Sheri Madigan, Ph.D., from the University of Calgary in Alberta, Canada, and colleagues collected longitudinal data from the All Our Families study from 2011 to 2014 to examine the prevalence of meeting versus exceeding screen time guidelines for children ages 2 and 3 years. A total of 1,595 and 1,994 children were available for analyses at ages 2 and 3 years, respectively. The researchers found that most children did not meet screen time guidelines at ages 2 or 3 years, with 79.4 and 94.7 percent, respectively, exceeding guidelines.

Mai-Han Trinh, from the National Institutes of Health in Bethesda, Maryland, and colleagues examined trajectories of screen time among children aged 1 to 3 years in a prospective birth cohort study that included 3,895 children. The researchers found that median daily screen time increased from 30 to 120 minutes from 12 to 36 months of age. Overall, 26.7 percent of the 1,045 children with complete data at all five time points had an increasing screen time trajectory. Female child sex and graduate school levels of paternal and maternal education correlated with a lower risk for an increasing trajectory.
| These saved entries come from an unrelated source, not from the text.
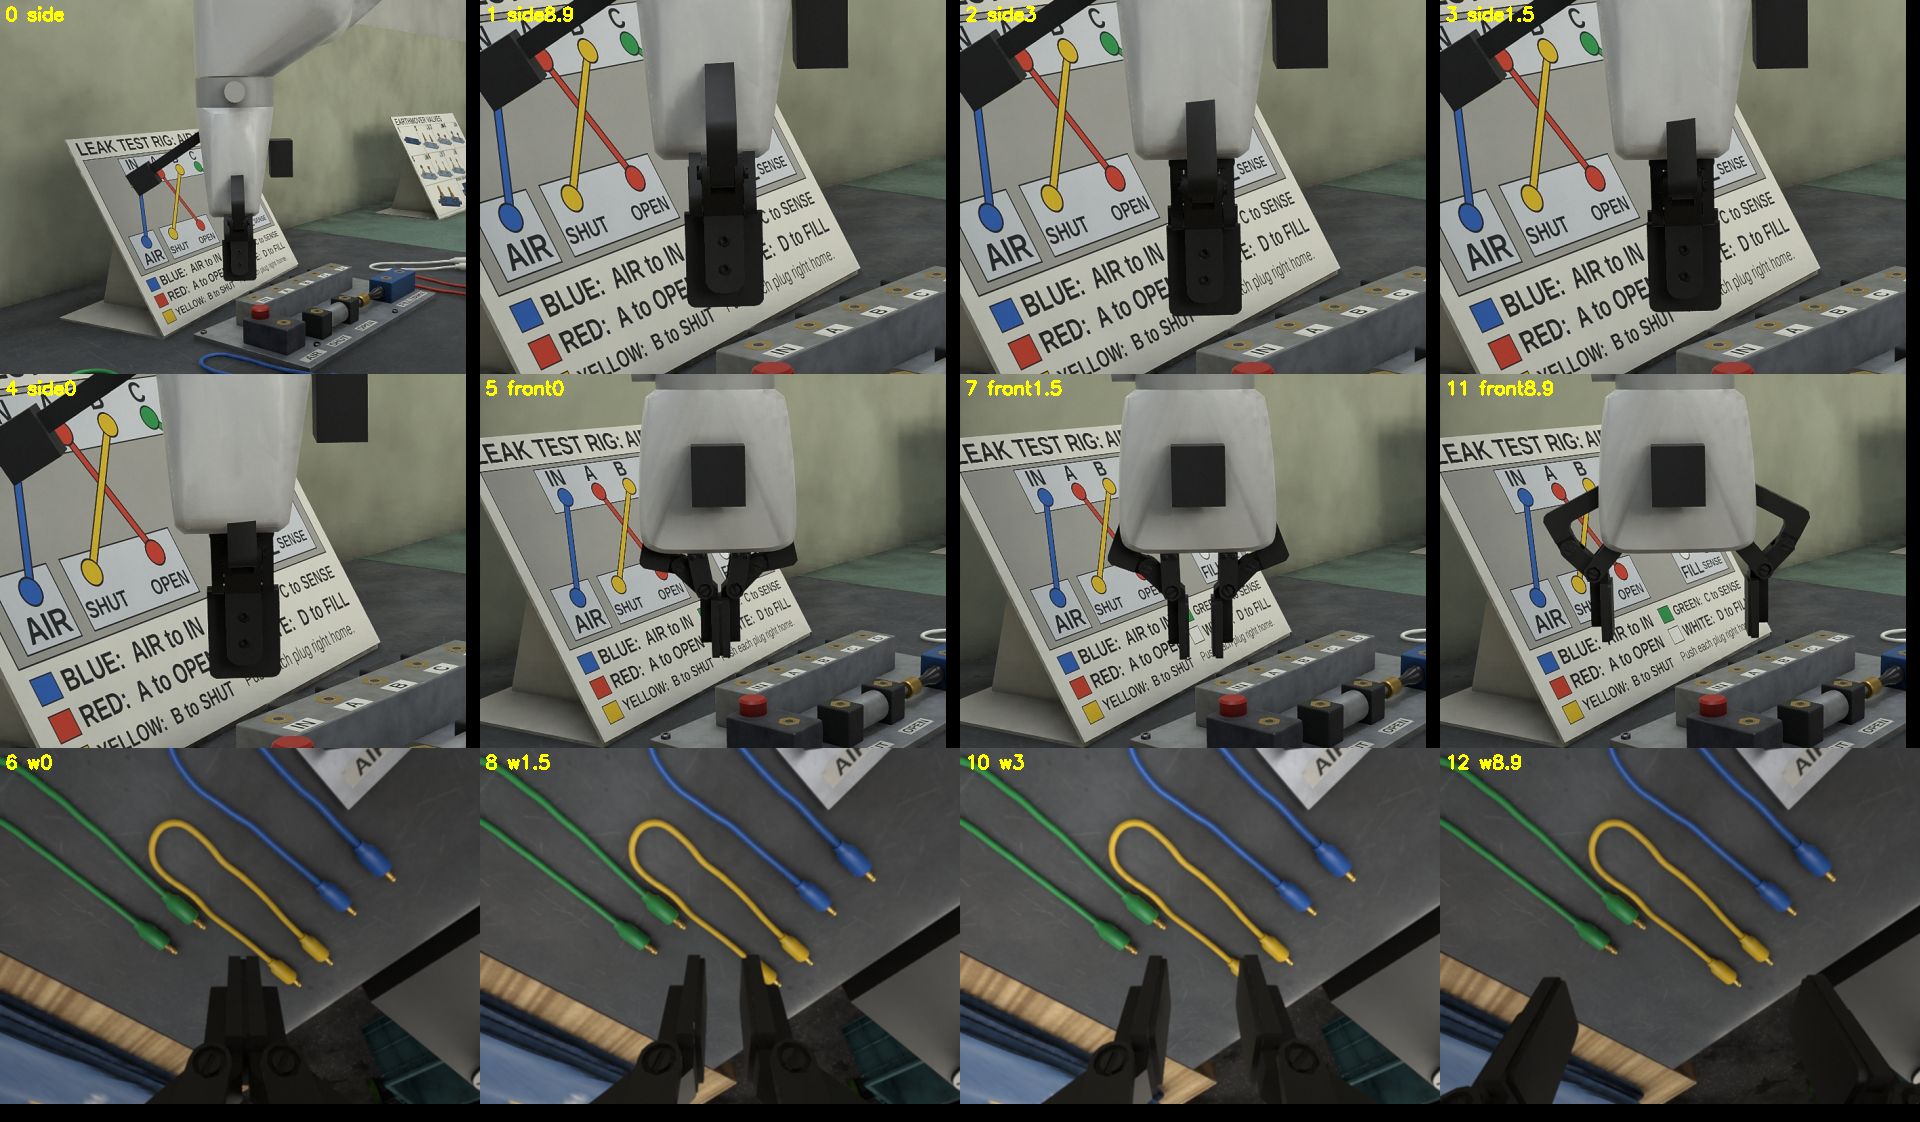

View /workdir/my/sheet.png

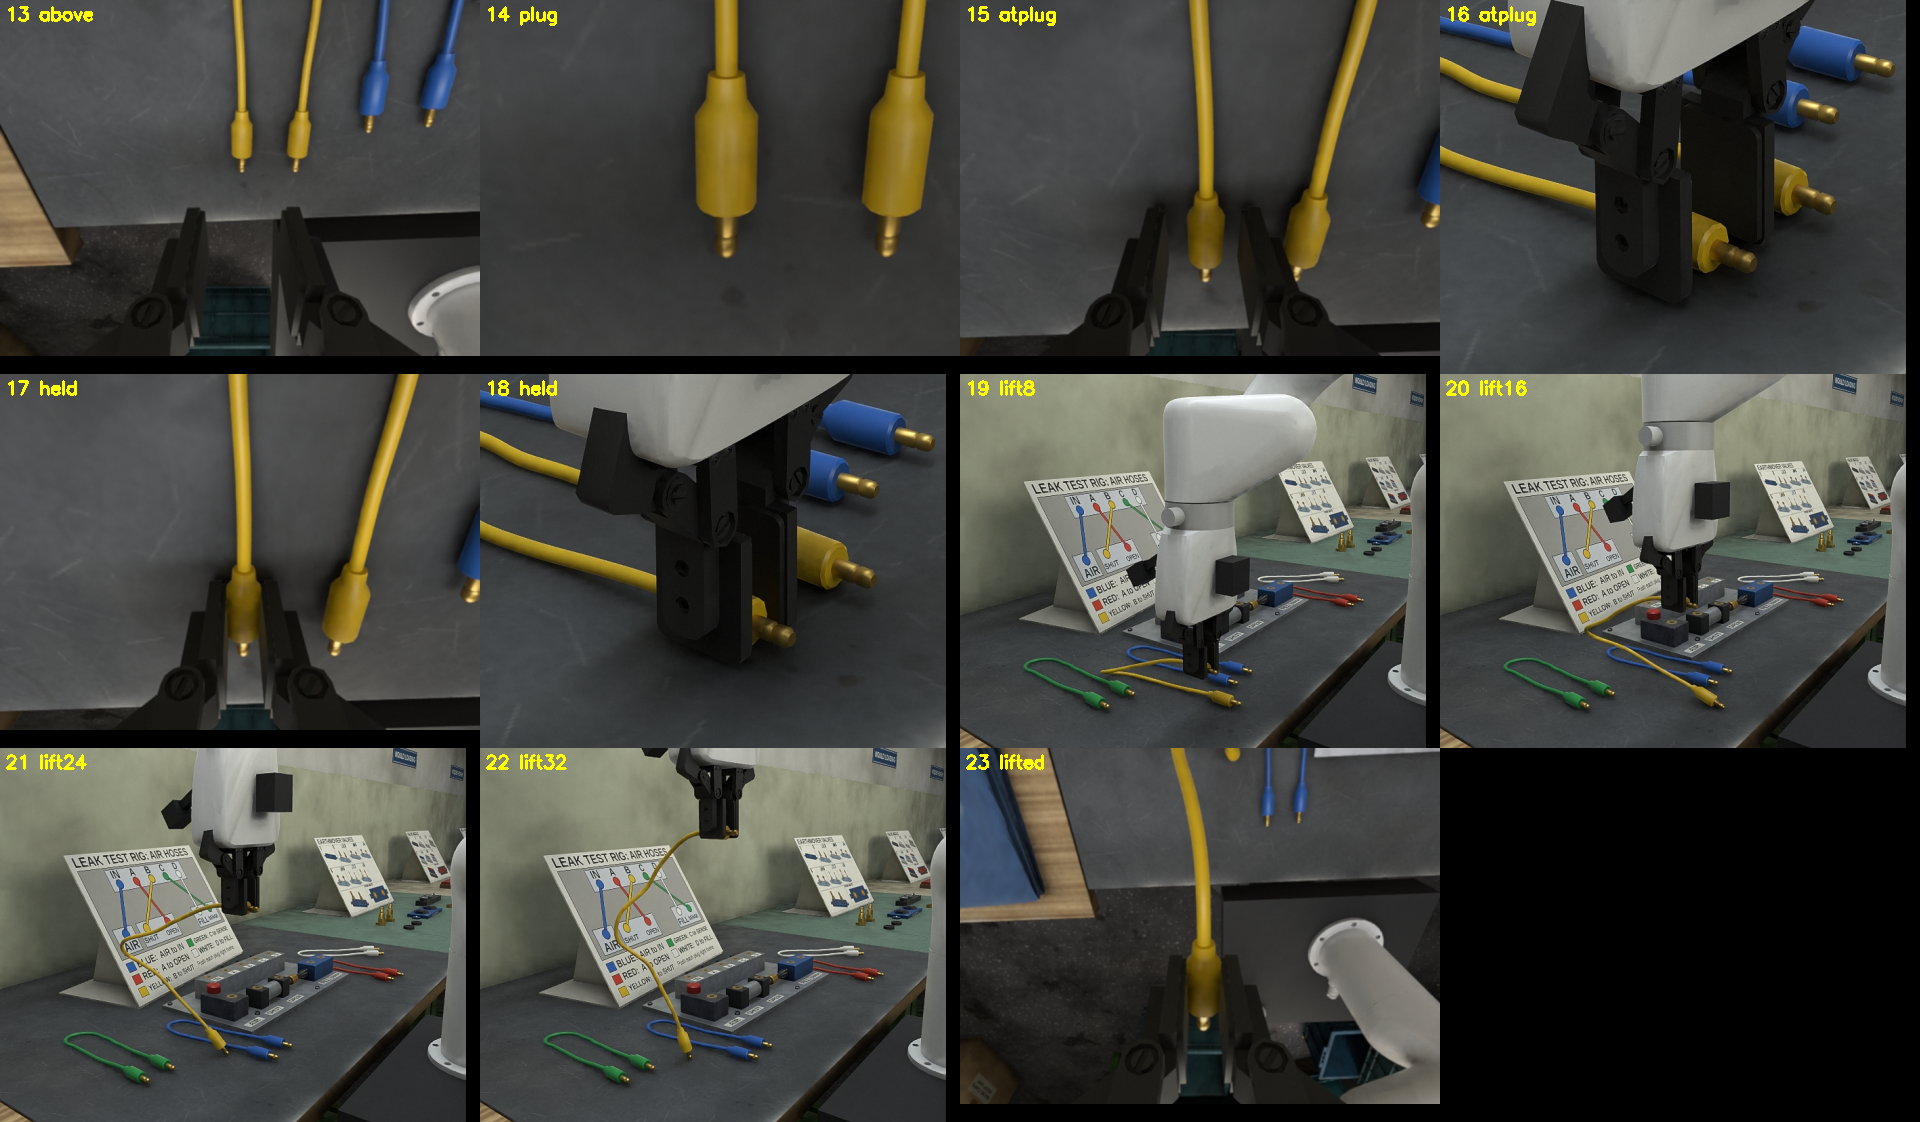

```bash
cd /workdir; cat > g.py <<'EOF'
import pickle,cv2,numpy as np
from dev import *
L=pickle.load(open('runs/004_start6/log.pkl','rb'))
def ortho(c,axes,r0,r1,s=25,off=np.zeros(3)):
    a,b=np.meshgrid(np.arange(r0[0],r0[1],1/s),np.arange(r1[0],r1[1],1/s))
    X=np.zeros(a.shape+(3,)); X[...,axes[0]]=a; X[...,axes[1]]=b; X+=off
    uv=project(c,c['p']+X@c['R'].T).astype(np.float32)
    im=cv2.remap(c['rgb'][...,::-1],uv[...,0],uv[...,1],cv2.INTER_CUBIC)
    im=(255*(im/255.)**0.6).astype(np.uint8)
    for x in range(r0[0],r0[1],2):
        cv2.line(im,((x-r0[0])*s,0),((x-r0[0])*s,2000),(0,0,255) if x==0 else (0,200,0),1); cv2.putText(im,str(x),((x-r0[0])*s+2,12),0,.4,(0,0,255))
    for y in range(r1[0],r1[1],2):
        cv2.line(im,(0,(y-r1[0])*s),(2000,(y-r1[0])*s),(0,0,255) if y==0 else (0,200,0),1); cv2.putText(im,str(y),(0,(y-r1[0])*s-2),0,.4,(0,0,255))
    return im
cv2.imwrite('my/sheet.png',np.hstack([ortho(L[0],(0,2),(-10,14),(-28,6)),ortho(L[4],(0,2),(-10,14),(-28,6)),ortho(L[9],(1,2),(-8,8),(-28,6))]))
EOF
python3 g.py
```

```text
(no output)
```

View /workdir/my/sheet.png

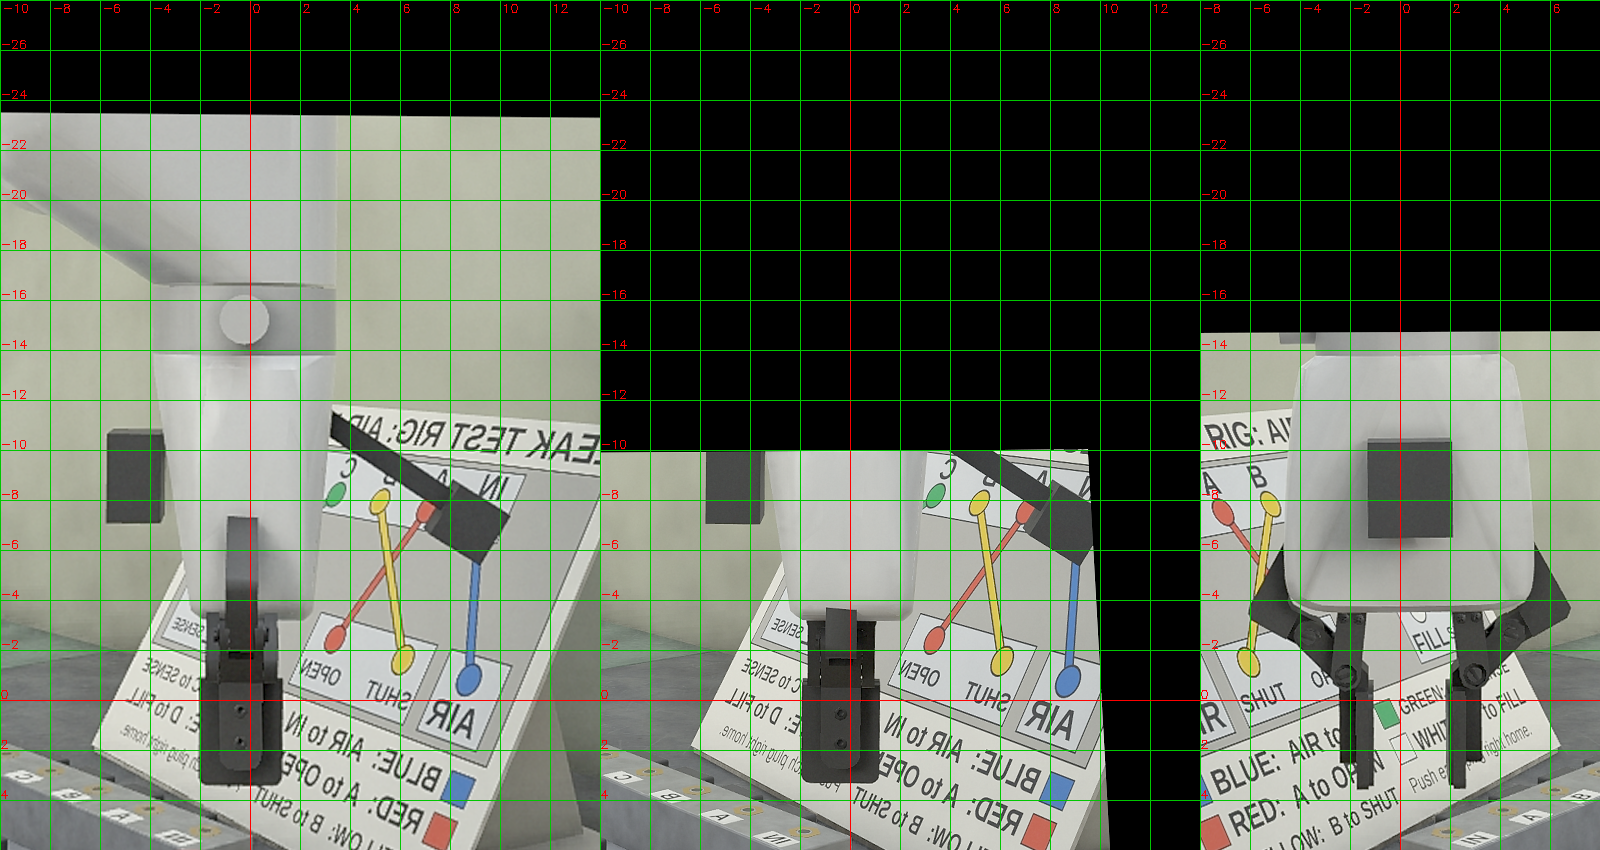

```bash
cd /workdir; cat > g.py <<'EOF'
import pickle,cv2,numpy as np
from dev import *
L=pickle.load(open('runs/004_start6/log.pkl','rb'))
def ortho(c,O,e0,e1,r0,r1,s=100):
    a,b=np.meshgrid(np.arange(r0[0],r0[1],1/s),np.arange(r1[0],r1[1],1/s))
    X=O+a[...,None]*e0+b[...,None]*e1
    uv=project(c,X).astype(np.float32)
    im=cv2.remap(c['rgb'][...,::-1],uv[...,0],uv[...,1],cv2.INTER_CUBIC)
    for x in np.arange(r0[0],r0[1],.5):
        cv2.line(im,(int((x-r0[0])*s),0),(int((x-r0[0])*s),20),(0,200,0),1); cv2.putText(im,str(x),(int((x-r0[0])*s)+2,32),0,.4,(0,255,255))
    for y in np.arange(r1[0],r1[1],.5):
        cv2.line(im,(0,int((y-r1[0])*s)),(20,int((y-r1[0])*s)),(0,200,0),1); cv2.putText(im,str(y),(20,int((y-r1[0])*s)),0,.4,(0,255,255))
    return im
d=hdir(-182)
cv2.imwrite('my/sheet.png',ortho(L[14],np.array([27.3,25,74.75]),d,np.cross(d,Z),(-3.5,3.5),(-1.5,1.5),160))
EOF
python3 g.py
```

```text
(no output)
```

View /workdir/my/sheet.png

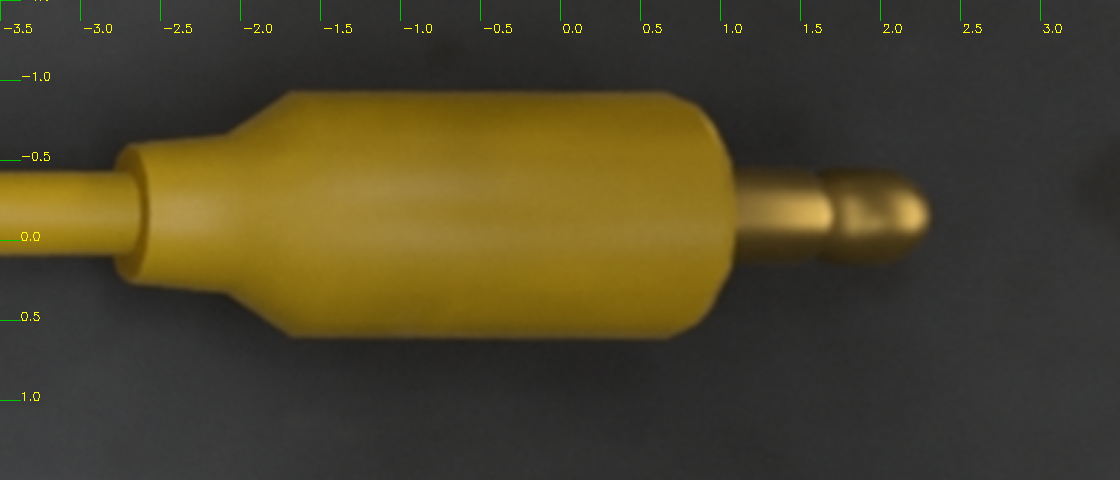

At age 8 years, children with an increasing trajectory from age 1 to 3 years had an additional 22 minutes of screen time per day.

“These results suggest possible target groups for interventions on children’s screen media use,” Trinh and colleagues write.

Abstract/Full Text – Madigan (subscription or payment may be required)
Abstract/Full Text – Trinh (subscription or payment may be required)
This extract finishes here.